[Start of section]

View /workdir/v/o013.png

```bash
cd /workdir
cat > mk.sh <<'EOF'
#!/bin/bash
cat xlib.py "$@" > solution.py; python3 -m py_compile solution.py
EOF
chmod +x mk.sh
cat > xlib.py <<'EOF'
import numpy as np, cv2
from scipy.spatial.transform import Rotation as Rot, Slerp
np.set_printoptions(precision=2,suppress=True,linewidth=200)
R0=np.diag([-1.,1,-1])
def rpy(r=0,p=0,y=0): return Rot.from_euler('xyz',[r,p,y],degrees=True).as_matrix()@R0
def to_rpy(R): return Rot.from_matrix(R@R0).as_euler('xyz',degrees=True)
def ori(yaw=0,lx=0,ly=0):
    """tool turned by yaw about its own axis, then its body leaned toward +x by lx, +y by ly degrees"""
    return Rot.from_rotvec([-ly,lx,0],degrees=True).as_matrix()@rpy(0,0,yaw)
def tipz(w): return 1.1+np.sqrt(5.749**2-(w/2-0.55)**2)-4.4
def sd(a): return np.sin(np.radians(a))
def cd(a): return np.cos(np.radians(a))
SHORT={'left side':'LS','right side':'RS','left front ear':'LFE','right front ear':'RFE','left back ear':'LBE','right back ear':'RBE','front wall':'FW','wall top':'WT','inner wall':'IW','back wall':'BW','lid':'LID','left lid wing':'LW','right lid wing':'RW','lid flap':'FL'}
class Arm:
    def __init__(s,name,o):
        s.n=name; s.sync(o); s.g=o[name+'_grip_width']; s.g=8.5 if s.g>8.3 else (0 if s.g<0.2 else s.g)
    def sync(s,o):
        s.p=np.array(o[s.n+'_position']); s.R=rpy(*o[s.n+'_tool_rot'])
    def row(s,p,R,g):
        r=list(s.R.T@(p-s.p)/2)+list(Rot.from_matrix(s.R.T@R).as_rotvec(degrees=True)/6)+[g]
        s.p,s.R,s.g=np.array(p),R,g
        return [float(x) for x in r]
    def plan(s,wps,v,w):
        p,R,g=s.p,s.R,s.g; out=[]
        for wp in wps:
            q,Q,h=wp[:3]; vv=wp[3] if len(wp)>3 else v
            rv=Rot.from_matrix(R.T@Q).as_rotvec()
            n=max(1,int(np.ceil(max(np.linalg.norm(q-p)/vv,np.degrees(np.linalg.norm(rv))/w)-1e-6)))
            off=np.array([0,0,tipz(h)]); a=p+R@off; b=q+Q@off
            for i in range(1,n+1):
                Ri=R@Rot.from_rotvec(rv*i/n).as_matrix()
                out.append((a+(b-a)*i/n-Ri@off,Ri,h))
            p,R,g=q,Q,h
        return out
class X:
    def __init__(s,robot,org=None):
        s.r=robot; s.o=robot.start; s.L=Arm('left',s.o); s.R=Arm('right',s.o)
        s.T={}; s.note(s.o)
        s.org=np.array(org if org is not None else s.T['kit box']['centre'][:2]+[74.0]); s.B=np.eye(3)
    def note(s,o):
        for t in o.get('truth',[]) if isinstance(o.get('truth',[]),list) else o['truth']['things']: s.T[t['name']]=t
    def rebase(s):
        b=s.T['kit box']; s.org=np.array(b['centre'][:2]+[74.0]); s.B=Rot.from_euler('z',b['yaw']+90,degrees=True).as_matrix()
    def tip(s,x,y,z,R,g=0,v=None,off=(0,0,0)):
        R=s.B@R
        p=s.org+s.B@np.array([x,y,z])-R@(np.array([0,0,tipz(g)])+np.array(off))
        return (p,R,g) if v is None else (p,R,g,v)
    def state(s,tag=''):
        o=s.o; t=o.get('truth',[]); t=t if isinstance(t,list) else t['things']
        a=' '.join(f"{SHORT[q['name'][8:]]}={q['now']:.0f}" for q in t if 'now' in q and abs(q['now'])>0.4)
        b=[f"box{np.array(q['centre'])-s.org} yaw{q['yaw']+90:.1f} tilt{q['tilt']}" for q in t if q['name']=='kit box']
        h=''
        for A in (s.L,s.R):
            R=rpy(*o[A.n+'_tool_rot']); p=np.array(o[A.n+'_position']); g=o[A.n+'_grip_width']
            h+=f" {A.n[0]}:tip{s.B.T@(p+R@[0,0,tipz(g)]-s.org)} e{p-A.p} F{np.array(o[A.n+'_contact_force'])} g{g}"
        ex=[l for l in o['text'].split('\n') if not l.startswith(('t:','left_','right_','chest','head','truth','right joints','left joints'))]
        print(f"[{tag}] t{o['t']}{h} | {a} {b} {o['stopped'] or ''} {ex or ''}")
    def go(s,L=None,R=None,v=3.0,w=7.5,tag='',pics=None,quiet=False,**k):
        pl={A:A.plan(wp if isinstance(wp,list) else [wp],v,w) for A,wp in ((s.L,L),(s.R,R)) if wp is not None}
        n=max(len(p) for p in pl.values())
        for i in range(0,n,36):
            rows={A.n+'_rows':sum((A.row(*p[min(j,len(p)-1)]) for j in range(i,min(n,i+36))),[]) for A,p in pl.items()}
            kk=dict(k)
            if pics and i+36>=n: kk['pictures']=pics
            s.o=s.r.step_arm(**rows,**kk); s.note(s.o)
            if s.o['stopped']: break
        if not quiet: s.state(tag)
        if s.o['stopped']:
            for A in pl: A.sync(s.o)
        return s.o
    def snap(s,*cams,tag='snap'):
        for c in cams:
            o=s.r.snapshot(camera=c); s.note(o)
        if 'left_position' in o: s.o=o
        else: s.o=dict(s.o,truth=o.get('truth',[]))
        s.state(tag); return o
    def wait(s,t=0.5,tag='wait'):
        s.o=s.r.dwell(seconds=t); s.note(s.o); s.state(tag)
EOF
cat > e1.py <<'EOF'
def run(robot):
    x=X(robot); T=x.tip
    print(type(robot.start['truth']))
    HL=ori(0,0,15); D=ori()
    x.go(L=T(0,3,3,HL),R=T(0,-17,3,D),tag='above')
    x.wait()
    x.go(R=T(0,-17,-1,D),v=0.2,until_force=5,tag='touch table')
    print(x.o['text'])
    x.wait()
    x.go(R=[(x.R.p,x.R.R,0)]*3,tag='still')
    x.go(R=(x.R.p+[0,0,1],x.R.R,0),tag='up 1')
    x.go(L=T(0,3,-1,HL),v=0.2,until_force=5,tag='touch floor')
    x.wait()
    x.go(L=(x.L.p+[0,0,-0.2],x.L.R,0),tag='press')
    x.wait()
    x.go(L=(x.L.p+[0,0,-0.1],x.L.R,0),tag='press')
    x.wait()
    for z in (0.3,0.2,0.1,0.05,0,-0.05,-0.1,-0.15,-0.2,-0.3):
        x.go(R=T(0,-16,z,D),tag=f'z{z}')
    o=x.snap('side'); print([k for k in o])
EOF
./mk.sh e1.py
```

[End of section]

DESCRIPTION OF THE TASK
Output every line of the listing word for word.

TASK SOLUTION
View /workdir/v/o013.png

```bash
cd /workdir
cat > mk.sh <<'EOF'
#!/bin/bash
cat xlib.py "$@" > solution.py; python3 -m py_compile solution.py
EOF
chmod +x mk.sh
cat > xlib.py <<'EOF'
import numpy as np, cv2
from scipy.spatial.transform import Rotation as Rot, Slerp
np.set_printoptions(precision=2,suppress=True,linewidth=200)
R0=np.diag([-1.,1,-1])
def rpy(r=0,p=0,y=0): return Rot.from_euler('xyz',[r,p,y],degrees=True).as_matrix()@R0
def to_rpy(R): return Rot.from_matrix(R@R0).as_euler('xyz',degrees=True)
def ori(yaw=0,lx=0,ly=0):
    """tool turned by yaw about its own axis, then its body leaned toward +x by lx, +y by ly degrees"""
    return Rot.from_rotvec([-ly,lx,0],degrees=True).as_matrix()@rpy(0,0,yaw)
def tipz(w): return 1.1+np.sqrt(5.749**2-(w/2-0.55)**2)-4.4
def sd(a): return np.sin(np.radians(a))
def cd(a): return np.cos(np.radians(a))
SHORT={'left side':'LS','right side':'RS','left front ear':'LFE','right front ear':'RFE','left back ear':'LBE','right back ear':'RBE','front wall':'FW','wall top':'WT','inner wall':'IW','back wall':'BW','lid':'LID','left lid wing':'LW','right lid wing':'RW','lid flap':'FL'}
class Arm:
    def __init__(s,name,o):
        s.n=name; s.sync(o); s.g=o[name+'_grip_width']; s.g=8.5 if s.g>8.3 else (0 if s.g<0.2 else s.g)
    def sync(s,o):
        s.p=np.array(o[s.n+'_position']); s.R=rpy(*o[s.n+'_tool_rot'])
    def row(s,p,R,g):
        r=list(s.R.T@(p-s.p)/2)+list(Rot.from_matrix(s.R.T@R).as_rotvec(degrees=True)/6)+[g]
        s.p,s.R,s.g=np.array(p),R,g
        return [float(x) for x in r]
    def plan(s,wps,v,w):
        p,R,g=s.p,s.R,s.g; out=[]
        for wp in wps:
            q,Q,h=wp[:3]; vv=wp[3] if len(wp)>3 else v
            rv=Rot.from_matrix(R.T@Q).as_rotvec()
            n=max(1,int(np.ceil(max(np.linalg.norm(q-p)/vv,np.degrees(np.linalg.norm(rv))/w)-1e-6)))
            off=np.array([0,0,tipz(h)]); a=p+R@off; b=q+Q@off
            for i in range(1,n+1):
                Ri=R@Rot.from_rotvec(rv*i/n).as_matrix()
                out.append((a+(b-a)*i/n-Ri@off,Ri,h))
            p,R,g=q,Q,h
        return out
class X:
    def __init__(s,robot,org=None):
        s.r=robot; s.o=robot.start; s.L=Arm('left',s.o); s.R=Arm('right',s.o)
        s.T={}; s.note(s.o)
        s.org=np.array(org if org is not None else s.T['kit box']['centre'][:2]+[74.0]); s.B=np.eye(3)
    def note(s,o):
        for t in o.get('truth',[]) if isinstance(o.get('truth',[]),list) else o['truth']['things']: s.T[t['name']]=t
    def rebase(s):
        b=s.T['kit box']; s.org=np.array(b['centre'][:2]+[74.0]); s.B=Rot.from_euler('z',b['yaw']+90,degrees=True).as_matrix()
    def tip(s,x,y,z,R,g=0,v=None,off=(0,0,0)):
        R=s.B@R
        p=s.org+s.B@np.array([x,y,z])-R@(np.array([0,0,tipz(g)])+np.array(off))
        return (p,R,g) if v is None else (p,R,g,v)
    def state(s,tag=''):
        o=s.o; t=o.get('truth',[]); t=t if isinstance(t,list) else t['things']
        a=' '.join(f"{SHORT[q['name'][8:]]}={q['now']:.0f}" for q in t if 'now' in q and abs(q['now'])>0.4)
        b=[f"box{np.array(q['centre'])-s.org} yaw{q['yaw']+90:.1f} tilt{q['tilt']}" for q in t if q['name']=='kit box']
        h=''
        for A in (s.L,s.R):
            R=rpy(*o[A.n+'_tool_rot']); p=np.array(o[A.n+'_position']); g=o[A.n+'_grip_width']
            h+=f" {A.n[0]}:tip{s.B.T@(p+R@[0,0,tipz(g)]-s.org)} e{p-A.p} F{np.array(o[A.n+'_contact_force'])} g{g}"
        ex=[l for l in o['text'].split('\n') if not l.startswith(('t:','left_','right_','chest','head','truth','right joints','left joints'))]
        print(f"[{tag}] t{o['t']}{h} | {a} {b} {o['stopped'] or ''} {ex or ''}")
    def go(s,L=None,R=None,v=3.0,w=7.5,tag='',pics=None,quiet=False,**k):
        pl={A:A.plan(wp if isinstance(wp,list) else [wp],v,w) for A,wp in ((s.L,L),(s.R,R)) if wp is not None}
        n=max(len(p) for p in pl.values())
        for i in range(0,n,36):
            rows={A.n+'_rows':sum((A.row(*p[min(j,len(p)-1)]) for j in range(i,min(n,i+36))),[]) for A,p in pl.items()}
            kk=dict(k)
            if pics and i+36>=n: kk['pictures']=pics
            s.o=s.r.step_arm(**rows,**kk); s.note(s.o)
            if s.o['stopped']: break
        if not quiet: s.state(tag)
        if s.o['stopped']:
            for A in pl: A.sync(s.o)
        return s.o
    def snap(s,*cams,tag='snap'):
        for c in cams:
            o=s.r.snapshot(camera=c); s.note(o)
        if 'left_position' in o: s.o=o
        else: s.o=dict(s.o,truth=o.get('truth',[]))
        s.state(tag); return o
    def wait(s,t=0.5,tag='wait'):
        s.o=s.r.dwell(seconds=t); s.note(s.o); s.state(tag)
EOF
cat > e1.py <<'EOF'
def run(robot):
    x=X(robot); T=x.tip
    print(type(robot.start['truth']))
    HL=ori(0,0,15); D=ori()
    x.go(L=T(0,3,3,HL),R=T(0,-17,3,D),tag='above')
    x.wait()
    x.go(R=T(0,-17,-1,D),v=0.2,until_force=5,tag='touch table')
    print(x.o['text'])
    x.wait()
    x.go(R=[(x.R.p,x.R.R,0)]*3,tag='still')
    x.go(R=(x.R.p+[0,0,1],x.R.R,0),tag='up 1')
    x.go(L=T(0,3,-1,HL),v=0.2,until_force=5,tag='touch floor')
    x.wait()
    x.go(L=(x.L.p+[0,0,-0.2],x.L.R,0),tag='press')
    x.wait()
    x.go(L=(x.L.p+[0,0,-0.1],x.L.R,0),tag='press')
    x.wait()
    for z in (0.3,0.2,0.1,0.05,0,-0.05,-0.1,-0.15,-0.2,-0.3):
        x.go(R=T(0,-16,z,D),tag=f'z{z}')
    o=x.snap('side'); print([k for k in o])
EOF
./mk.sh e1.py
```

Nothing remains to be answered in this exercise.